Currency pairs form 500 candlestick bars in 1 minute graphs!

GBP/USD is one of the currency pair in Forex trading. If you think the British pound will do better against the American dollar you buy, if you favor USD you sell. Yesterday GBP did exceptionally well in just one minute as I was trading the currency pair together with USD/JPY and EUR/USD. The pair climbed 500 pips in a matter of seconds and I had just got long, which means I had bought, right from the beginning of the movement.

It is actually a 50 pips movement! I was so thrilled that I added up a zero! Sorry for that!

This is my trading graphs’ arrangement regarding a currency pair. Since I’m new to the Interactive Brokers interface, I haven’t tried trading any stocks yet and I focus on Forex trading until I get accustomed to the software. In the trading screen there are 4 graphs, 1 minute, 5 minute, 30 minute and 1 hour charts. All of them include the latest 100 candlestick bars at each scale. MACD is also plotted, which is a popular indicator in technical analysis.

My initial trade took place when the breakout at 1.51900 was confirmed in the 1-minute bar graph at the top left. The breakout is much more obvious in the 5-minute bar graph right next to it. By breakout I mean the rise above the last peak of a small downtrend that occurred between 12:00 and 13:00 in the 5-minute chart. I was at least hoping the currency pair to make it to 1.51950, which was the resistance it found when it took off. Depending on what would follow and the candlestick pattern, I would either close my position or let it ride.

It was actually the first time I experienced such a sudden spike and I believe that is why an unbreakable rule in forex trading is ALWAYS use stop loss orders.
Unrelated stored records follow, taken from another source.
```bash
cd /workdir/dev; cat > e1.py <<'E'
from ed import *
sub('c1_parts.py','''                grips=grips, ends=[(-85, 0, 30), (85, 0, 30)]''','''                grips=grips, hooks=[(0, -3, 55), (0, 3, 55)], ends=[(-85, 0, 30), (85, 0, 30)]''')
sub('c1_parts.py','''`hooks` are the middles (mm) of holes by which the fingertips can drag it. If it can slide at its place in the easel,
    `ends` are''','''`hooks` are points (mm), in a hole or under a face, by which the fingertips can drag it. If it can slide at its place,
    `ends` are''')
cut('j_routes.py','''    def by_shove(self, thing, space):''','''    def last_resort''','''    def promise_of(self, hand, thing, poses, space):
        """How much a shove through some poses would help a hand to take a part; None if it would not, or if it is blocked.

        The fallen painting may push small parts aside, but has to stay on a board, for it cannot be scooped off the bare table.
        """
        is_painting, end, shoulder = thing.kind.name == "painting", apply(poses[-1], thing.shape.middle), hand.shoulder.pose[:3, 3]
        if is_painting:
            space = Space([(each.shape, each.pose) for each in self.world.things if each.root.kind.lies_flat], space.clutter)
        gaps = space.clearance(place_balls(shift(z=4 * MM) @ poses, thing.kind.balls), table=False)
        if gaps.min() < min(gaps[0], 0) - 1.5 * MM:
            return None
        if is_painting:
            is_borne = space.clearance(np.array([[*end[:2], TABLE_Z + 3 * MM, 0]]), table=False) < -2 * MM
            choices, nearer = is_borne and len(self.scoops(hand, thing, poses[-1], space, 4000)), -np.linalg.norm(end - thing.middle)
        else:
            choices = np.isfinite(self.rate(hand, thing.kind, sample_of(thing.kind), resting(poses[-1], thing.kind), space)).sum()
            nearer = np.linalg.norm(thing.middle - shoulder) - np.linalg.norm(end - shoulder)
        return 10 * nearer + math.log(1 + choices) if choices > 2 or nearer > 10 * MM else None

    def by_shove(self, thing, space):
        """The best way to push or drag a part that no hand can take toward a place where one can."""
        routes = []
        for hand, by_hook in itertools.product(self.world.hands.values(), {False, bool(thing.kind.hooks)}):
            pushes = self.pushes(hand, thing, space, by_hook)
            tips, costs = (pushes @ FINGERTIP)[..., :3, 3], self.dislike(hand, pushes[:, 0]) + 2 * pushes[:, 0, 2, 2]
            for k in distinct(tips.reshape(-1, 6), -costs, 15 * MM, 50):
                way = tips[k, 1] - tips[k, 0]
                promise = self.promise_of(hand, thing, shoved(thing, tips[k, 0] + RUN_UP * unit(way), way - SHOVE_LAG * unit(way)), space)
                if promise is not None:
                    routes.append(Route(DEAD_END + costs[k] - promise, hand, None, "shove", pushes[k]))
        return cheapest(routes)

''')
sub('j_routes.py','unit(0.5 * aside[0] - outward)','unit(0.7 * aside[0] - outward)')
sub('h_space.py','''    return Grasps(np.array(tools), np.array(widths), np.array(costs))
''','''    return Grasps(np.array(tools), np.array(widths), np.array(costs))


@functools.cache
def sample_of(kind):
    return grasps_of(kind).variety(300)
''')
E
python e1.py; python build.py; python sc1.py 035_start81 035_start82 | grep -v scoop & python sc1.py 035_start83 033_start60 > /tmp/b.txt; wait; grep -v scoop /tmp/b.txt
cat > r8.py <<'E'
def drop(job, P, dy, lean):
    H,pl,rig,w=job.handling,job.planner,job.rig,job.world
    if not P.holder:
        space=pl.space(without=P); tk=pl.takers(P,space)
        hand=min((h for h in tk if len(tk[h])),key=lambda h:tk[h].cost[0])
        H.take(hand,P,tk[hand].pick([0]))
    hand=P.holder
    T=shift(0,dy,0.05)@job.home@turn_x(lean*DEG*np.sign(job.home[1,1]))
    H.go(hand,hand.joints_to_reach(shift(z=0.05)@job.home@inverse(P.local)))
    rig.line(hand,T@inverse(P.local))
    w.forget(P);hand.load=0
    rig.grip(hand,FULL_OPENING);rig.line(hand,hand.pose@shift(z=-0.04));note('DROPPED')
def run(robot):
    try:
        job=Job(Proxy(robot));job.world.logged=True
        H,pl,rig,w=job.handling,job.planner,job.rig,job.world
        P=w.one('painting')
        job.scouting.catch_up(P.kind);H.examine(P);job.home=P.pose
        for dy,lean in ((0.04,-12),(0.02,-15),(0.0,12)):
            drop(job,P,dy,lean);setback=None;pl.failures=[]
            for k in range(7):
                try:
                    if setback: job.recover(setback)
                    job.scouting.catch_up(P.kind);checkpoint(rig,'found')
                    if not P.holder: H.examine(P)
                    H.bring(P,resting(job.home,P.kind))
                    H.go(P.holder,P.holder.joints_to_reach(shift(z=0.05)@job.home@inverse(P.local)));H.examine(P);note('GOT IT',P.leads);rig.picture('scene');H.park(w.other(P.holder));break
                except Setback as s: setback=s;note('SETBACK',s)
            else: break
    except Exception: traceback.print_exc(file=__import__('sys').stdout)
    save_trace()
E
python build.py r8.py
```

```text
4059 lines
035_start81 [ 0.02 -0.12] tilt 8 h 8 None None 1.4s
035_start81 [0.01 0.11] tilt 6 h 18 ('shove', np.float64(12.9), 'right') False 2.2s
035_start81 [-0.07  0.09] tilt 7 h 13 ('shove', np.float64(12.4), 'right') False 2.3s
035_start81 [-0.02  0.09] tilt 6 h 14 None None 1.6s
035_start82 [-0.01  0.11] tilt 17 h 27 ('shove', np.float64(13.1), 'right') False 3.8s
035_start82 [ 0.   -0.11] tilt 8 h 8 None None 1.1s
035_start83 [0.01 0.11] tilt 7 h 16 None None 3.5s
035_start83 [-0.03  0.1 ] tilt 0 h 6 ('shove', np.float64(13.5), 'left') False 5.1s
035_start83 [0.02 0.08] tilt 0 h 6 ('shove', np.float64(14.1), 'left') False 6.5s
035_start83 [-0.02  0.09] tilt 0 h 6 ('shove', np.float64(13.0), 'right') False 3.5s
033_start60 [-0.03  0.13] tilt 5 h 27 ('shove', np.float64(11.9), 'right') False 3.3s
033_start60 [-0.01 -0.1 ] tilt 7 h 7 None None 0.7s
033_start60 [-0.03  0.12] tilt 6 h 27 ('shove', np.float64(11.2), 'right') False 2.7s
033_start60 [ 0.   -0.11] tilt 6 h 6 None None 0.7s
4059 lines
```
If anyone had been short at that point, meaning betting on a price fall, would surely have trouble exiting with small losses. As I am not trading on the trading graph rather on the so-called BookTrader, which is a ladder showing the unfilled orders at each price level, I witnessed rapid executions and order fillings.

Anyway, I traded out the moment the second bar in the graph began to form a falling candlestick. No need to get greedy and give back all that was handed to me!

The other two currency pairs I was trading also experienced sudden movements. The EUR/USD bar graph was like the candlestick graph of GBP/USD, and USD/JPY was exactly the opposite. I was also really close to profit from Yen as well but I had just traded out from a short position of mine.